Para a psicóloga Rosângela Casseano, especializada em psicologia organizacional, as organizações podem implementar estratégias eficazes para prevenir o burnout entre seus colaboradores. Algumas medidas incluem promover um ambiente de trabalho saudável, que valorize o equilíbrio entre vida pessoal e profissional.

É necessário também fornecer suporte emocional e recursos adequados para a realização das tarefas, garantir a clareza das expectativas e responsabilidades, incentivar a participação dos funcionários nas decisões que afetam o trabalho deles e promover programas de bem-estar e autocuidado.

"O burnout pode impactar negativamente os relacionamentos interpessoais no ambiente de trabalho. Funcionários que estão sofrendo de burnout podem se tornar mais impacientes, irritados e ter dificuldade em lidar com colegas de trabalho e familiares", avisa a psicóloga.

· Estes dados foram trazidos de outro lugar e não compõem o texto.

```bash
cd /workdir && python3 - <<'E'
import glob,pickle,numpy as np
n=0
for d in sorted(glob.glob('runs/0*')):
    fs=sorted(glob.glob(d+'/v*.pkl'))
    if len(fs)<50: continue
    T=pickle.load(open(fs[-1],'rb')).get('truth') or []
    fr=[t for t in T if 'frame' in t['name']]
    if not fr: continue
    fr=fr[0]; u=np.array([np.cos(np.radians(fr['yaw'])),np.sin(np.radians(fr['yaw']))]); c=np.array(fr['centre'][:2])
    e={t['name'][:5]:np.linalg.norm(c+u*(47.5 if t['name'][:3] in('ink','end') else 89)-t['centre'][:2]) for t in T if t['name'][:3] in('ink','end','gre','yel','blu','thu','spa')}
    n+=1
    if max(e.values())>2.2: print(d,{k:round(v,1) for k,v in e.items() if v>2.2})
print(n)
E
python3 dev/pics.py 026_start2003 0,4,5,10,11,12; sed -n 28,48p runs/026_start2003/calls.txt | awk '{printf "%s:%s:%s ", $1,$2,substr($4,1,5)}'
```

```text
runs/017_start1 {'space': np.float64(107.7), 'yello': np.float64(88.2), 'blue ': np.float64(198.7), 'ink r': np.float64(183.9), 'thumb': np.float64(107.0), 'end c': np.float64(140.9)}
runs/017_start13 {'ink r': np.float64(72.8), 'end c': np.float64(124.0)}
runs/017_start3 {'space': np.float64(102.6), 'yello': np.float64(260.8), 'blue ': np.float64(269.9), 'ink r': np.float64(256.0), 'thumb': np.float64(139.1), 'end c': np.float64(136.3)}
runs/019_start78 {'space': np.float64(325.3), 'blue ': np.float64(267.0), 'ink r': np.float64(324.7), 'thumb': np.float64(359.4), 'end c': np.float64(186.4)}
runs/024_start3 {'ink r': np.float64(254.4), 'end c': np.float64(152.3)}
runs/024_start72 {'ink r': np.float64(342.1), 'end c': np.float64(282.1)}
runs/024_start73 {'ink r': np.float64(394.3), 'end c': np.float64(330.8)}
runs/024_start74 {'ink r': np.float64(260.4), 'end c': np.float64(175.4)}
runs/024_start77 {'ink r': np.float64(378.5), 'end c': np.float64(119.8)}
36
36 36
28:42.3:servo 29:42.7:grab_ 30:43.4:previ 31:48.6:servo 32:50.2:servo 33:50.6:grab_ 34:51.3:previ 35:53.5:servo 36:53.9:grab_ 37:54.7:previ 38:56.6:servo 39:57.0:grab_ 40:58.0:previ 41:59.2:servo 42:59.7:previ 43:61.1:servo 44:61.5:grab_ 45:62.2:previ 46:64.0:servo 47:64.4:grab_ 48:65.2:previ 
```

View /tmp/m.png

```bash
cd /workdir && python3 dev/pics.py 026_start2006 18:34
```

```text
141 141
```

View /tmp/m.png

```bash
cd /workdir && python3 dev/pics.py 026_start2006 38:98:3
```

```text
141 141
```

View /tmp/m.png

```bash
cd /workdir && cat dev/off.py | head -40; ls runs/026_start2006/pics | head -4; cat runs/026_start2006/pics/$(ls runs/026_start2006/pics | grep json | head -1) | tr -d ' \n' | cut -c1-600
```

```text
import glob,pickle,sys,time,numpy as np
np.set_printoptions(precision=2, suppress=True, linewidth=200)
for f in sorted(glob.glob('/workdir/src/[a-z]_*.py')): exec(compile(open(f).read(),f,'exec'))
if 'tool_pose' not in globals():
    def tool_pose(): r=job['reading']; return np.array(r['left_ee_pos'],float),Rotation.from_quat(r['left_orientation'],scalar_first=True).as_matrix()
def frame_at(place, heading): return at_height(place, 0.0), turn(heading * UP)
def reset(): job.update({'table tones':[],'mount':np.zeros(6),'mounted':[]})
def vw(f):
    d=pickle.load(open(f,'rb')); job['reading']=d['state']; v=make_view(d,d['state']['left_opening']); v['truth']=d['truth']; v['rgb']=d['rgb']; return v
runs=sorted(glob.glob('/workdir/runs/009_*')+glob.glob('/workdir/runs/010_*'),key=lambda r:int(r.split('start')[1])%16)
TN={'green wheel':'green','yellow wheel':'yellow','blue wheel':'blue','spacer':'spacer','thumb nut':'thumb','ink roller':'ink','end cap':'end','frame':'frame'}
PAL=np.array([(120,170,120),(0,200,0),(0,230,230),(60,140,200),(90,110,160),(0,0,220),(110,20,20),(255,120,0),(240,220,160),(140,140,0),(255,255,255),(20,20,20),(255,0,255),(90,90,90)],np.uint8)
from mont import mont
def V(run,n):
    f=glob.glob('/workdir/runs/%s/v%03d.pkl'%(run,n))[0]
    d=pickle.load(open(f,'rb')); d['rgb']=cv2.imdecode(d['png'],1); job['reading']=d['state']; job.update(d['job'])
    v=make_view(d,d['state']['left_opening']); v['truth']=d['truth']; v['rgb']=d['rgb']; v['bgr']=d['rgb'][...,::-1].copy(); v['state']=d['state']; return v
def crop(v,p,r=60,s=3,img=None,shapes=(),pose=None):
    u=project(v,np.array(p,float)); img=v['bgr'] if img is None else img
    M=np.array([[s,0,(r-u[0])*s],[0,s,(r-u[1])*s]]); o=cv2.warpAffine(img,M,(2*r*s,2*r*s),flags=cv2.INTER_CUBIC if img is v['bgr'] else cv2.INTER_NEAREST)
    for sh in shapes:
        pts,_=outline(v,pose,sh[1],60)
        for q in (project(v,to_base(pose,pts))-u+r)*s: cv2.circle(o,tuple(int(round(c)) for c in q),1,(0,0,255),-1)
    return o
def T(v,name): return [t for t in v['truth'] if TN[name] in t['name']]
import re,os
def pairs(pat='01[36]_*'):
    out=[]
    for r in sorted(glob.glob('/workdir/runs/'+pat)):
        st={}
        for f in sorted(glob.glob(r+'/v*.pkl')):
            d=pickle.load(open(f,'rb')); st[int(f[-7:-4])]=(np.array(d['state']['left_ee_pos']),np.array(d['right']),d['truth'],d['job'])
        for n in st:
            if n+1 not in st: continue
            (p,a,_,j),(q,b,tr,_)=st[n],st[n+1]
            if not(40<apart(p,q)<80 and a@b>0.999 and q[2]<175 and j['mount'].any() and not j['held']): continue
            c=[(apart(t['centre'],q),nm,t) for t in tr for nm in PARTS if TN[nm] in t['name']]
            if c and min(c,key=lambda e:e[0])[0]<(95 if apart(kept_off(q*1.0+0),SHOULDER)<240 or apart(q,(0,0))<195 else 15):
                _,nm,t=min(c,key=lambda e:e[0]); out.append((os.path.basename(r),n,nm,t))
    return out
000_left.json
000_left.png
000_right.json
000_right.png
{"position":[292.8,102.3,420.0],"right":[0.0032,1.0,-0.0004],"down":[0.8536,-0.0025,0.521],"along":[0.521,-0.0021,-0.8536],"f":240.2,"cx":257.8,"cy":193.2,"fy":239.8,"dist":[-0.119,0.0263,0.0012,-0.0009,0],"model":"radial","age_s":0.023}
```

Para lidar com esses efeitos, as abordagens organizacionais podem incluir o incentivo à comunicação aberta e respeitosa, a promoção de um ambiente de trabalho colaborativo e de apoio mútuo, e a implementação de programas de treinamento em habilidades de comunicação e gestão do estresse.
Rosangela Casseano

Burnout em jovens

Segundo a Unicef (Fundo das Nações Unidas para a Infância), uma pesquisa do Grupo Adecco com 15 mil pessoas globalmente revelou que 38% sofreram de burnout em 2021, e 32% relataram piora significativa na saúde mental devido ao trabalho remoto. O burnout tem afetado mais as gerações jovens, especialmente novos líderes: 45% da Geração Z, 42% dos millennials, 35% da Geração X e 27% dos baby boomers.

Doutor em saúde e meio ambiente, Cleberson Costa, professor de psicologia da Unit (Universidade Tiradentes), afirma que a literatura identifica que, principalmente, os jovens que trabalham em funções de liderança têm sido mais exposto aos estressores e ao maior risco de burnout. Para ele, é difícil delimitar uma razão, considerando que o burnout "perpassa múltiplas causas e significados subjetivos", variando de indivíduo a indivíduo.

Acredito que fatores sociais nos ajudam a entender essa situação. A dupla jornada de trabalho tem sido realidade para muitos jovens que buscam alguma estabilidade financeira, ou algum progresso. Isso impacta ainda mais os países com maiores dificuldades. Mais necessidade de horas trabalhadas, menor o equilíbrio entre demandas pessoais e profissionais, e vamos nos aproximando de um possível cenário de burnout.